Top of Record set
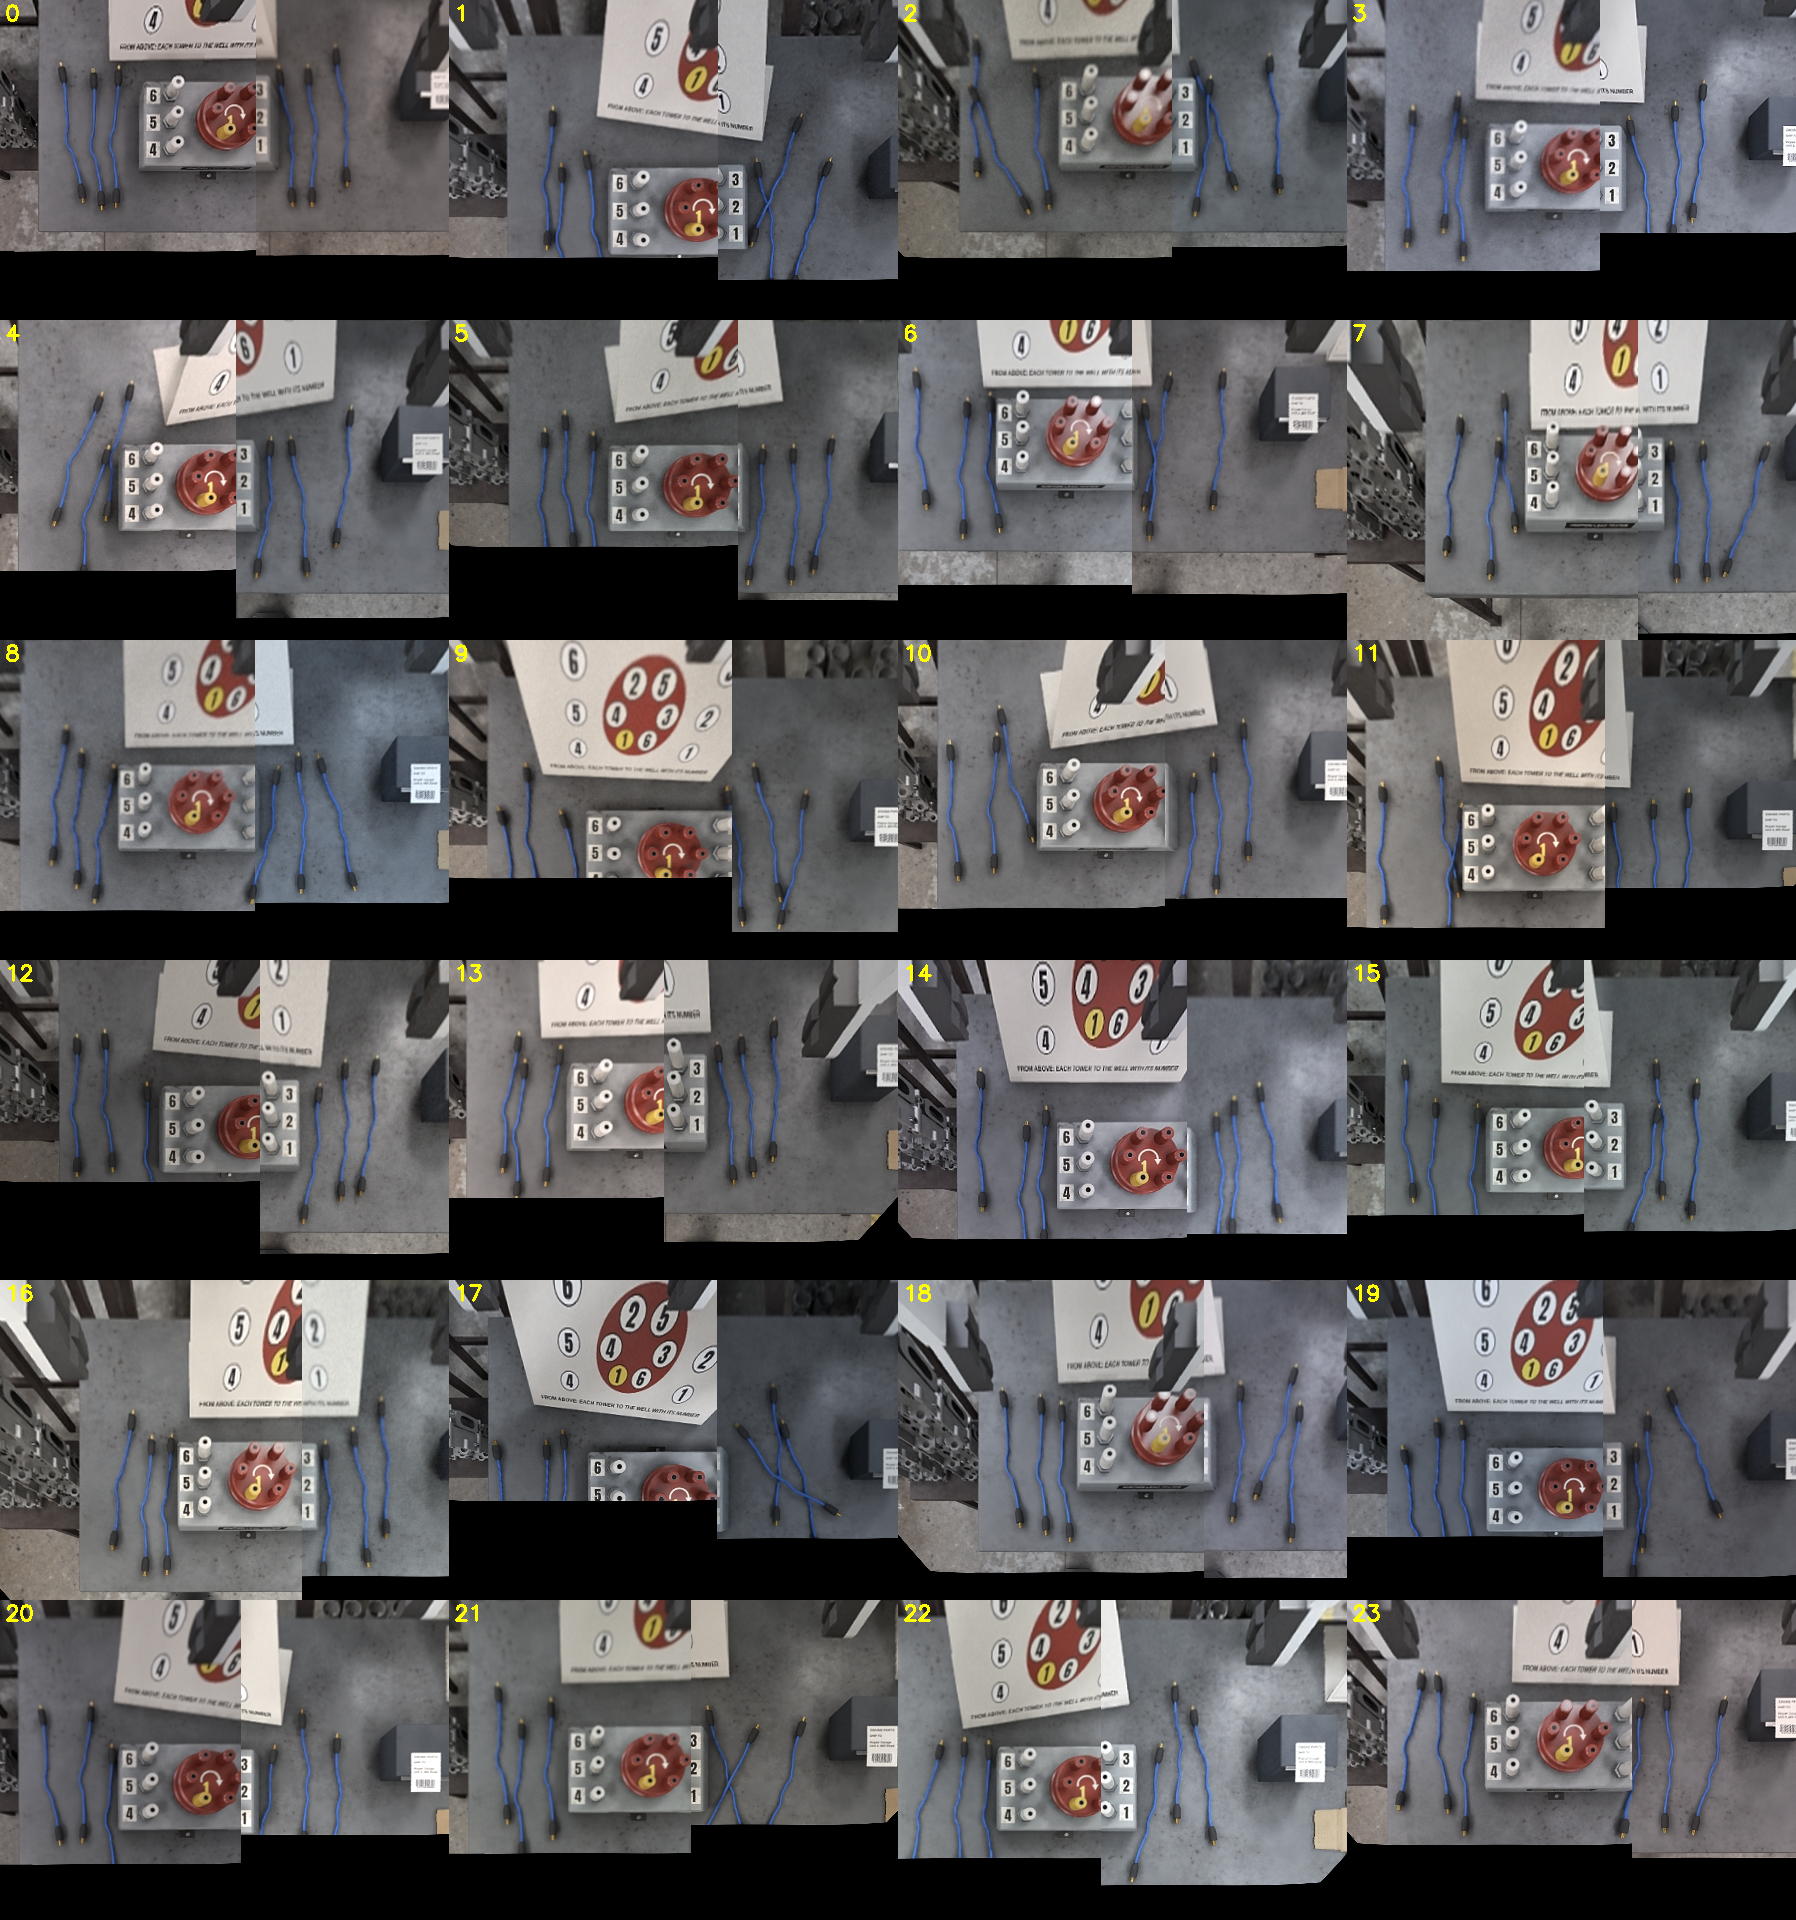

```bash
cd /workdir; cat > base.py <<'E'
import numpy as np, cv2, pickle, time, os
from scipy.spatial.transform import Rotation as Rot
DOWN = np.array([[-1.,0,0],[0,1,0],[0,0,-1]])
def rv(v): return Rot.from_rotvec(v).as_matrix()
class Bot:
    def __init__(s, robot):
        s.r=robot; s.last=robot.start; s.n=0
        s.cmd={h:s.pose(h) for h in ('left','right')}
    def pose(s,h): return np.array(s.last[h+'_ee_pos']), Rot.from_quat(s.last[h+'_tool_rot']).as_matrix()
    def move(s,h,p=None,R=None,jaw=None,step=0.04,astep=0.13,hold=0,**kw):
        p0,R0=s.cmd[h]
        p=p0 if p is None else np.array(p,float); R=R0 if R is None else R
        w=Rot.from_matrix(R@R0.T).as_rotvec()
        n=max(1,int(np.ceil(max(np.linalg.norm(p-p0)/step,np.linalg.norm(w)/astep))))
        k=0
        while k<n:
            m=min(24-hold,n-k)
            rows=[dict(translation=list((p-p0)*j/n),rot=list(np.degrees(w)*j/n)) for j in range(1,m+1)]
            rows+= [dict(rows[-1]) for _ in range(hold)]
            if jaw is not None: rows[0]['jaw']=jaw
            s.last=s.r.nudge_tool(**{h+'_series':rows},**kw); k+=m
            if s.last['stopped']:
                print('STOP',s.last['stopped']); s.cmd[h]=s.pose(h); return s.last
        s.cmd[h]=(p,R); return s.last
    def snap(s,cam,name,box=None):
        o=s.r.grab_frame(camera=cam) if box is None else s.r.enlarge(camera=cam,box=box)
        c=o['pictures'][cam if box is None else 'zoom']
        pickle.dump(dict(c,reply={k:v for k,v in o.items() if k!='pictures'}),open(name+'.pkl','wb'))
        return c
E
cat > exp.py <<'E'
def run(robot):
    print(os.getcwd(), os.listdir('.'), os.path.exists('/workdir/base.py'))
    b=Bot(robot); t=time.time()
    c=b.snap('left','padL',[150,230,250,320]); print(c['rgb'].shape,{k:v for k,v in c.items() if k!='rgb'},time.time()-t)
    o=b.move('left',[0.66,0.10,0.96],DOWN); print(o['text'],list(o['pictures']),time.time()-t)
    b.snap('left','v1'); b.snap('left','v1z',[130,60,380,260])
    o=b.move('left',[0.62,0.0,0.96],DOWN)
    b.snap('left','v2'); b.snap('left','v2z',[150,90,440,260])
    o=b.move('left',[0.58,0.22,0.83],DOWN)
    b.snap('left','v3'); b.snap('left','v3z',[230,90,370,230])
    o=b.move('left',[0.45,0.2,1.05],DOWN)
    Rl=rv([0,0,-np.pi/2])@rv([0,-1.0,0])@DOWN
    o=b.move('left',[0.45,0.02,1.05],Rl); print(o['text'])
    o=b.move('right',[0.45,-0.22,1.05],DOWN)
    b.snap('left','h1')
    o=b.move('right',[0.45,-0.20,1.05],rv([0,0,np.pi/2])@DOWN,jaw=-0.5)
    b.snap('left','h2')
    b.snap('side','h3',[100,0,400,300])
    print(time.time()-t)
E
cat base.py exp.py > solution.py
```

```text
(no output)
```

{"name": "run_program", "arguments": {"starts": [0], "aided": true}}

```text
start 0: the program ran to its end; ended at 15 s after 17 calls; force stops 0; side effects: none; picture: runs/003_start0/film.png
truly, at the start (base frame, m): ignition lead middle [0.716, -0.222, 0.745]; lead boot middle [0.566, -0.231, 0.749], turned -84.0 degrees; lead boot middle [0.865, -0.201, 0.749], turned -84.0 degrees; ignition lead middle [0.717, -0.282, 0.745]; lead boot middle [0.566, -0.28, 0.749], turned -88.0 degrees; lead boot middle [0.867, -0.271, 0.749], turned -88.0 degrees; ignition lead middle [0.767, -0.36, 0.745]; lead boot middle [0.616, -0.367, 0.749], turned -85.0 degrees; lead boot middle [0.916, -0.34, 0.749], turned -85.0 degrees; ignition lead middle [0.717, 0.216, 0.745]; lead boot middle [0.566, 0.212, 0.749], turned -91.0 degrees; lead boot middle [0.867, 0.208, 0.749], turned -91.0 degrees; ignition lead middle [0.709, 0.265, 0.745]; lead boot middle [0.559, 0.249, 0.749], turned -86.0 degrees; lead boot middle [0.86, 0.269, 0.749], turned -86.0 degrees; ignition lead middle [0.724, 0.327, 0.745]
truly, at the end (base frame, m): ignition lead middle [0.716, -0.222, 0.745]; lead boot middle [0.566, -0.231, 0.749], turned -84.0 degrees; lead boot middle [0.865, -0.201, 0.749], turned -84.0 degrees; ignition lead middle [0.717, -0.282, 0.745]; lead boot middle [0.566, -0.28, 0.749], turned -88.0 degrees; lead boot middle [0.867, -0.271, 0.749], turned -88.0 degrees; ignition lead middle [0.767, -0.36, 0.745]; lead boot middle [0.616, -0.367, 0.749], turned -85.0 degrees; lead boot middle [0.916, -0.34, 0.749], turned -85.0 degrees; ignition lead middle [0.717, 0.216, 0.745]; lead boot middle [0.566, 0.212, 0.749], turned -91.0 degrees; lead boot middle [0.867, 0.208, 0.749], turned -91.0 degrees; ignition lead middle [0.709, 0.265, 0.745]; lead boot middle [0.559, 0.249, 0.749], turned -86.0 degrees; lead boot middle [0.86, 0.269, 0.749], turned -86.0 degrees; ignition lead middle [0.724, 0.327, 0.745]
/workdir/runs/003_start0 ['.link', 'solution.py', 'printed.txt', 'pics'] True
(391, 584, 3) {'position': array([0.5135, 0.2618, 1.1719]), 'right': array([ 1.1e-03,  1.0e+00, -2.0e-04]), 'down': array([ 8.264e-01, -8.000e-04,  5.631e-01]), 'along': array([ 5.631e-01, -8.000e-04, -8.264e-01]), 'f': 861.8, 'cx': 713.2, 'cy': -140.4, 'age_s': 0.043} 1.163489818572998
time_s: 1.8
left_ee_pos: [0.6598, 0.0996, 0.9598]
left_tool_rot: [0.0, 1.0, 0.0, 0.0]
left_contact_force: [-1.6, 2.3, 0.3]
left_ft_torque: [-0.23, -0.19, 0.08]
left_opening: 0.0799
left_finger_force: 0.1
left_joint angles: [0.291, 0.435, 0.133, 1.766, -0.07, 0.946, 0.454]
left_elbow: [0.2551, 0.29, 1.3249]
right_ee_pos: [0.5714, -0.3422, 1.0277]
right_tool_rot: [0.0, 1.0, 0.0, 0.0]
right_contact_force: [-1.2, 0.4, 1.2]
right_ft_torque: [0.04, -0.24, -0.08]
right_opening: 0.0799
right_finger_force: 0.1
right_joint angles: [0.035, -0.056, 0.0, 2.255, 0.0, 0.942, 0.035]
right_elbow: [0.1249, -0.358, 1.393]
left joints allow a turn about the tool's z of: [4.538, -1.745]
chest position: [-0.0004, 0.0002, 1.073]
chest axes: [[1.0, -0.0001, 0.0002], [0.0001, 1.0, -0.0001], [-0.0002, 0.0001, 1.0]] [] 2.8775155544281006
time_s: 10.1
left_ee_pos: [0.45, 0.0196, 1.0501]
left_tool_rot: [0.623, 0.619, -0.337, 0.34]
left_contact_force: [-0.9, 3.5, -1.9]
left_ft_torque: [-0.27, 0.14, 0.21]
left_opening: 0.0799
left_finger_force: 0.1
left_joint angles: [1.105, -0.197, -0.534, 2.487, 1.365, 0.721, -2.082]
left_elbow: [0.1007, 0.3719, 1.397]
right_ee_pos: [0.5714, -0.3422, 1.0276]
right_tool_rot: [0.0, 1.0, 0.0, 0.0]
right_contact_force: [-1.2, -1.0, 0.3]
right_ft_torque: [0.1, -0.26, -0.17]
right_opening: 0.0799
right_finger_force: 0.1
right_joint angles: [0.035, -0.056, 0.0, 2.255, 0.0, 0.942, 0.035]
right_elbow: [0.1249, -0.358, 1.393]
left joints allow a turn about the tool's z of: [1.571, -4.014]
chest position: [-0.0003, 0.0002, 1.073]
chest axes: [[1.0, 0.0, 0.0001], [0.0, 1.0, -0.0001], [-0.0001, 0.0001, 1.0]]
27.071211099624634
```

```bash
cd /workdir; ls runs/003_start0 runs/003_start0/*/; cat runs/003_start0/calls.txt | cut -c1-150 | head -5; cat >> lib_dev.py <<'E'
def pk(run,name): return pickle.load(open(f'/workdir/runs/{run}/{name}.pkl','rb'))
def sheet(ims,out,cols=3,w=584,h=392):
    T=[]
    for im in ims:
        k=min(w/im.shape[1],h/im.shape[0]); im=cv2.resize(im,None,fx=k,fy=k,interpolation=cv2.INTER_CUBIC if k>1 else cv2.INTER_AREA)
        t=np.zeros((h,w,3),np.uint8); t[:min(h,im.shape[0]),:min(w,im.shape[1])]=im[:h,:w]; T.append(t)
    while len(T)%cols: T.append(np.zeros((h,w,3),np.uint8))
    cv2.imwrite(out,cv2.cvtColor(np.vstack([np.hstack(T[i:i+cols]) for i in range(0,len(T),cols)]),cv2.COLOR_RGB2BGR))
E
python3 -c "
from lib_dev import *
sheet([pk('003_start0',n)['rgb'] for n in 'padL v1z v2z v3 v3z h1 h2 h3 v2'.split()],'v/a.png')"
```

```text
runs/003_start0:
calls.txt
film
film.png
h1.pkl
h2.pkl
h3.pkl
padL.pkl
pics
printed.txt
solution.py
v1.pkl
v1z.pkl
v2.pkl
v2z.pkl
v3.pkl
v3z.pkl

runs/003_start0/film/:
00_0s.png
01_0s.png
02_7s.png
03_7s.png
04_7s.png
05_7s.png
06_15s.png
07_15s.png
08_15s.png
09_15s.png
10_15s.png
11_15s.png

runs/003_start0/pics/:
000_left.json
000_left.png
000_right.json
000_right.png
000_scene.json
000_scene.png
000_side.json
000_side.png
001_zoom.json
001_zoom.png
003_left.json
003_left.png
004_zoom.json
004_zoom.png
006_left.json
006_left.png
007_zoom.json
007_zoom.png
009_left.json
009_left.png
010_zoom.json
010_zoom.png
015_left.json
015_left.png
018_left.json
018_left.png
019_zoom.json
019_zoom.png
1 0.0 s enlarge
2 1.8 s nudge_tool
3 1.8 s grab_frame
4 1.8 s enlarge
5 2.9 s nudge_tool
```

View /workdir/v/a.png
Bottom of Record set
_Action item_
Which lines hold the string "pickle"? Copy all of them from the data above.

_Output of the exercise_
import numpy as np, cv2, pickle, time, os
        pickle.dump(dict(c,reply={k:v for k,v in o.items() if k!='pictures'}),open(name+'.pkl','wb'))
def pk(run,name): return pickle.load(open(f'/workdir/runs/{run}/{name}.pkl','rb'))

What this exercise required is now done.